Medical robots enter the “Physical AI” era: NVIDIA GTC 2026 releases dedicated datasets and development blueprints

At the GTC conference held in March 2026, NVIDIA founder and CEO Jensen Huang announced the launch of a series of dedicated open platforms for medical robots. By releasing new physical AI datasets, foundational models, and development blueprints, NVIDIA aims to break down the technical barriers for medical robots from laboratory prototypes to clinical applications in operating rooms.

“Project Rheo”: The comprehensive development pathway for medical robots

The core highlight of NVIDIA’s release is a development blueprint called Rheo. It is an important part of the Isaac for Healthcare framework, designed to help developers build high-precision “digital twin hospitals.”

  • Digital hospital simulation: Developers can quickly create physically accurate surgical room (OR) simulation environments through Rheo.

  • Synthetic data generation: Using the Cosmos world model, Rheo can convert a small number of expert surgical demonstration videos into massive training datasets covering various extreme or rare clinical cases (Edge Cases).

  • End-to-end validation: Robot strategies can undergo tens of thousands of virtual surgeries in simulation before deployment on physical hardware, greatly enhancing safety.

Core components: Open-H dataset and Cosmos-H model

To address the shortage of training data for medical AI, NVIDIA has partnered with several top medical institutions to launch:

Open-H dataset: Claimed to be the world’s largest dedicated dataset for medical robots, containing thousands of hours of surgical trajectories, detailed instrument operation data, and multimodal perception data.

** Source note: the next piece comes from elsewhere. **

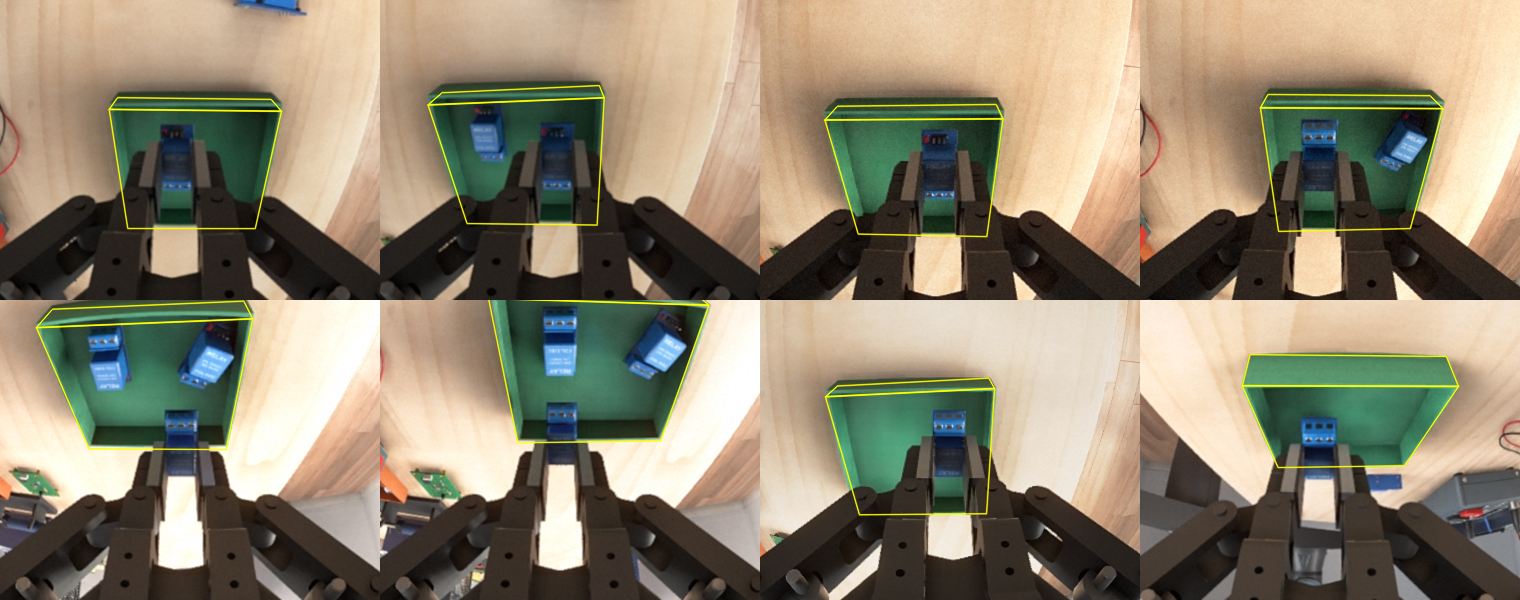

Cosmos-H foundational model: Based on the Cosmos world model architecture, optimized specifically for operating room environments, capable of understanding complex physical laws (such as soft tissue deformation, fluid interactions, etc.).

GR00T-H visual-language action model: Provides the “brain” for medical robots, enabling them to understand doctor’s verbal commands and perform precise obstacle avoidance and coordination actions.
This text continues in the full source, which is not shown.